Yeah, I have a swear word up there. I’m sorry. I really don’t swear very much. Little kid me was such a goody-goody from age 9 until age 21 that it’s not even funny. “Hell” wasn’t in my vocabulary unless I was telling you where Satan lived. If I swore during those years it was an accident every time. All my high school friends can attest to that. Either way, I’ve…um….grown up?…somehow, moving to Utah has caused me to swear more often. I’m sorry native Utahans, there is a connection here. Anyway….
I tweeted once that an artist popped up on my Pandora radio and that he belonged in my “Hell No, Pandora” list. My sister-in-law said it sounded like a top 10 list. So of course, I couldn’t pass up the thought of mocking people I don’t like. So sure.

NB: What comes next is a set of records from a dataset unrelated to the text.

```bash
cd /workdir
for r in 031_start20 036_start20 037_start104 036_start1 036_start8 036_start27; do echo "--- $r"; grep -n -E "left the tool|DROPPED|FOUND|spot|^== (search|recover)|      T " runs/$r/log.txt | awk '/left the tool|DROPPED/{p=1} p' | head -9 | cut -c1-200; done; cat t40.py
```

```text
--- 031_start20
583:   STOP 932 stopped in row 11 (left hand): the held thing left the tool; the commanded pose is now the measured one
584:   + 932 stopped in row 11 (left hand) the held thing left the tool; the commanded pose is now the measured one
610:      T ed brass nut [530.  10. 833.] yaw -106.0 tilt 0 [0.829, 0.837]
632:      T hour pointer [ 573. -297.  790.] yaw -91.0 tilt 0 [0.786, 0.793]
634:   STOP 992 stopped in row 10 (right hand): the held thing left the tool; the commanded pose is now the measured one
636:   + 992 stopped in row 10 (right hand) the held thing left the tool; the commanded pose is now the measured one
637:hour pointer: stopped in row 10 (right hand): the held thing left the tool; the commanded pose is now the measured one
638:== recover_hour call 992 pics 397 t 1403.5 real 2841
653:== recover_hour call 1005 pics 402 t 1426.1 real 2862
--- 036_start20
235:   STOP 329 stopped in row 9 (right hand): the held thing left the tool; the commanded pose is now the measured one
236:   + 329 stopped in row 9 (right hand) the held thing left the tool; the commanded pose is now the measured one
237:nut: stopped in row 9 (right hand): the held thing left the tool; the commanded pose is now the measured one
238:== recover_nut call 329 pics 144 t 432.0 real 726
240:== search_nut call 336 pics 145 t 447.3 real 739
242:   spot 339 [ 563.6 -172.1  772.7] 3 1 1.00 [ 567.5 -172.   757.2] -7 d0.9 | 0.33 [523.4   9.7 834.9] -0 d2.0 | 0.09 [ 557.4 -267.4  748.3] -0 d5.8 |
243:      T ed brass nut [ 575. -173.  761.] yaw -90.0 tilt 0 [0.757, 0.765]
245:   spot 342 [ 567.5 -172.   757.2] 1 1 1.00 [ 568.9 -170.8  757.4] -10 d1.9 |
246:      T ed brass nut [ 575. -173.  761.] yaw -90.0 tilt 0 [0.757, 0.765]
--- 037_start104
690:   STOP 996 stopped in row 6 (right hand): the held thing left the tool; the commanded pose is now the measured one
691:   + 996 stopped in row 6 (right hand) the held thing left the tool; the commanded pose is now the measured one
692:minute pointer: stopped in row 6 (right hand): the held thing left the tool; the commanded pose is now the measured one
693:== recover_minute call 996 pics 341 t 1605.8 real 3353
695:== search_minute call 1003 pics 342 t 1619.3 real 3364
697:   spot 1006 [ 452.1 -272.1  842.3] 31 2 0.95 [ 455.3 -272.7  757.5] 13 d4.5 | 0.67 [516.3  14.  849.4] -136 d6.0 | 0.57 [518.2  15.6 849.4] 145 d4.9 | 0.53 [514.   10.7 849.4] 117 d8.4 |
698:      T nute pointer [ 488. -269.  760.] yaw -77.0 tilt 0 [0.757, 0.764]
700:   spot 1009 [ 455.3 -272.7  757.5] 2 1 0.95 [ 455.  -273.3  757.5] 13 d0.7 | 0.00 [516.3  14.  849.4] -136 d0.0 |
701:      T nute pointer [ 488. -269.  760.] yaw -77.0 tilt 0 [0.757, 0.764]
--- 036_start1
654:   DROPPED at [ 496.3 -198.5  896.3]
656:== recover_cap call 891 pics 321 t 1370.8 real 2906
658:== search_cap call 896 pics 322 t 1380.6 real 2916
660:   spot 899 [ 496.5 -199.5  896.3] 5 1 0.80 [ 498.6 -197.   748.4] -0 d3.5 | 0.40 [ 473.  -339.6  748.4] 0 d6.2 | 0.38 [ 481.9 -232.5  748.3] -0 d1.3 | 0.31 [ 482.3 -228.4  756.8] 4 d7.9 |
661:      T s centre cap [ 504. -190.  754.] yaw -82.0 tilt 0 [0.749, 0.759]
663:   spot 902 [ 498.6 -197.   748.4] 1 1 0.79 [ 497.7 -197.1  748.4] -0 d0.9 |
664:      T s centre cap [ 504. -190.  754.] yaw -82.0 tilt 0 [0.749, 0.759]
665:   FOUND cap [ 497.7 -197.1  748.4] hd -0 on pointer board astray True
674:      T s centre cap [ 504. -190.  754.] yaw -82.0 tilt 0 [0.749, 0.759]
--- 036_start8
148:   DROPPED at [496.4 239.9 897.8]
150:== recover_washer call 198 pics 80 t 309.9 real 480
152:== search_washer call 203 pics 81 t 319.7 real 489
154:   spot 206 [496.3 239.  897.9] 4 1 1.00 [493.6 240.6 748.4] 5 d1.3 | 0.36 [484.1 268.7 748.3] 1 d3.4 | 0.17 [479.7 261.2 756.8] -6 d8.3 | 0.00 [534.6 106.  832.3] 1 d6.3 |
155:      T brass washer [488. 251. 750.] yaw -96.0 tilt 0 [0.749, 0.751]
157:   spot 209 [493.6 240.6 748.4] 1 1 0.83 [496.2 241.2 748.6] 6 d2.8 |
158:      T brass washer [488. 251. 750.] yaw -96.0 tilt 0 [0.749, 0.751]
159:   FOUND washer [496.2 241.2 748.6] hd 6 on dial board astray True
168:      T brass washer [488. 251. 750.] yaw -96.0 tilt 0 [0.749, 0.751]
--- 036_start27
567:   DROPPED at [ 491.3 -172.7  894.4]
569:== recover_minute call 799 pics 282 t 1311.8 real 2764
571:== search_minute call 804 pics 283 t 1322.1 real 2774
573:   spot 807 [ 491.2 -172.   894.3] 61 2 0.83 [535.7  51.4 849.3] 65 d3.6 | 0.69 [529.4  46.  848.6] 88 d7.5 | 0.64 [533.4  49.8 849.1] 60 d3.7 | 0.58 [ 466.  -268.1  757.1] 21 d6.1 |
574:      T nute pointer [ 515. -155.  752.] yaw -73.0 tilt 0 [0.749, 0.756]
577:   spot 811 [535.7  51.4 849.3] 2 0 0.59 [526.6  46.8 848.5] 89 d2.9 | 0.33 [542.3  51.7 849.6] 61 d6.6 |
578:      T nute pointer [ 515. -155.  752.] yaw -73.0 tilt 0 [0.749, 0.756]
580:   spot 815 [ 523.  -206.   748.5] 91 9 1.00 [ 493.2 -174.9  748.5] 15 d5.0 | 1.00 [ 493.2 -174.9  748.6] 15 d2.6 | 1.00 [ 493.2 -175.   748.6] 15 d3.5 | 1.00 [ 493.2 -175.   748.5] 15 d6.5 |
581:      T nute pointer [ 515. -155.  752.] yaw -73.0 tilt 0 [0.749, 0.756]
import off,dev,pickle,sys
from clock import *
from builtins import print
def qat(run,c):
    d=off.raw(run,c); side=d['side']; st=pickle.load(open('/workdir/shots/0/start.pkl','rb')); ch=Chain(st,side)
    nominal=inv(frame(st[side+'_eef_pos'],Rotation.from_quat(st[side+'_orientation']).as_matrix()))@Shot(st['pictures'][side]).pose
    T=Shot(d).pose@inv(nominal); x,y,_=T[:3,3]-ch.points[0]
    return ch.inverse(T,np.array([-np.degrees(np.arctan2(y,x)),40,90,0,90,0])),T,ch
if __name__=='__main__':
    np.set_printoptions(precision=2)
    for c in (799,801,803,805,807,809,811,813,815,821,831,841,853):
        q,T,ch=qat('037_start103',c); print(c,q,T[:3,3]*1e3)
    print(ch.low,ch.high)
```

Now that I’m done groveling, apologizing and overly explaining, I am going list singers/groups/bands that I really will just say “no” to if Pandora begins playing them so quickly that my speed would cause chocolate to melt. mmmmm….melting chocolate….mmmm….bacon….wait…anyway….
10. Taylor Swift: I really liked Teardrops on My Guitar. I thought it was a decent song. Everyone should whine a bit. But please, STOP IT TAYLOR. You’re a cute girl. But sing something you can shake your hips to or get off the stage. (In Kanye West voice) I’m sorry Taylor, I’m gonna let ya finish, but I think Stephenie Meyer did a better job at pulling at 14-year old DUFF’s heartstrings.
9. Rage Against the Machine: Say what? No, seriously. I haven’t a clue what they’re saying. I feel like Satan himself is going to come out of the machine before me and eat me alive. I feel like there’s such a thing as Obese Metal because of these people.
8. Mandy Moore: I don’t know what to say. Not a fan. (Kelly Clarkson has brought me to her unfortunately. But Kelly’s hotter. So is Carrie Underwood. Your thoughts on either of these two fine ladies are irrelevant to my listening preferences.)
7. Jessica Simpson: Good news here, I don’t think I’d recognize one of her songs if my station played them. Bad news is, I have Kelly Clarkson (who is hot singing Miss Independent, I’ll have you know)
6. Hanson: My brother and I were watching the MmmBop music video (I just sang “Music still on MTV” in my head from 1985) when it first came out. First thought I had was: “Who are the ugly chicks?” I think their CDs should be used as ninja stars. No wait, that’s an insult to ninjas everywhere. (Side note: did you know that an old version of Word did not recognize the word ‘ninja?’ What was up with that?)
5. Jonas Brothers: I think I just threw up in my mouth a little typing the name. Moving on.
4. Miley Cyrus: So, I really like the song “The Climb.” It teaches good principles. But….really, if you like Miley Cyrus then all her little Disney fiends (yes, that’s not misspelled) join her. And then it’s like an invasion of spew. I’m good.
3. Eminem: I see the name. I cringe. I read the name. I run to my nearest grocery store and buy a yellow bag with candy-shelled, chocolate covered peanuts.
2. Katy Perry: I think she needs to title a song “Horny Guys Think This Topic is Hot, So I’m Going to Sing It For Attention.” ‘Nuff said. Every station I create thinks that she needs to pop up on it. And I quickly ‘NO’ her away.
1. Justin Bieber: I heard Daniel Radcliffe (Harry Potter for those who don’t know) once say that he hear the Evil Beaver sing and thought it was a girl. That was a ROFLMAO moment. Less than a week later, I asked my Pandora, “Who is that annoying chick singing about other chicks? Since when did my music swing that way?” When I clicked on over, I almost hurled my stapler at the monitor when I saw that it was the Evil Beaver. I laughed when I realized I asked the same question as Daniel Radcliffe. At least he has good taste in music.
Alien abductions are involuntary, but probings are scheduled.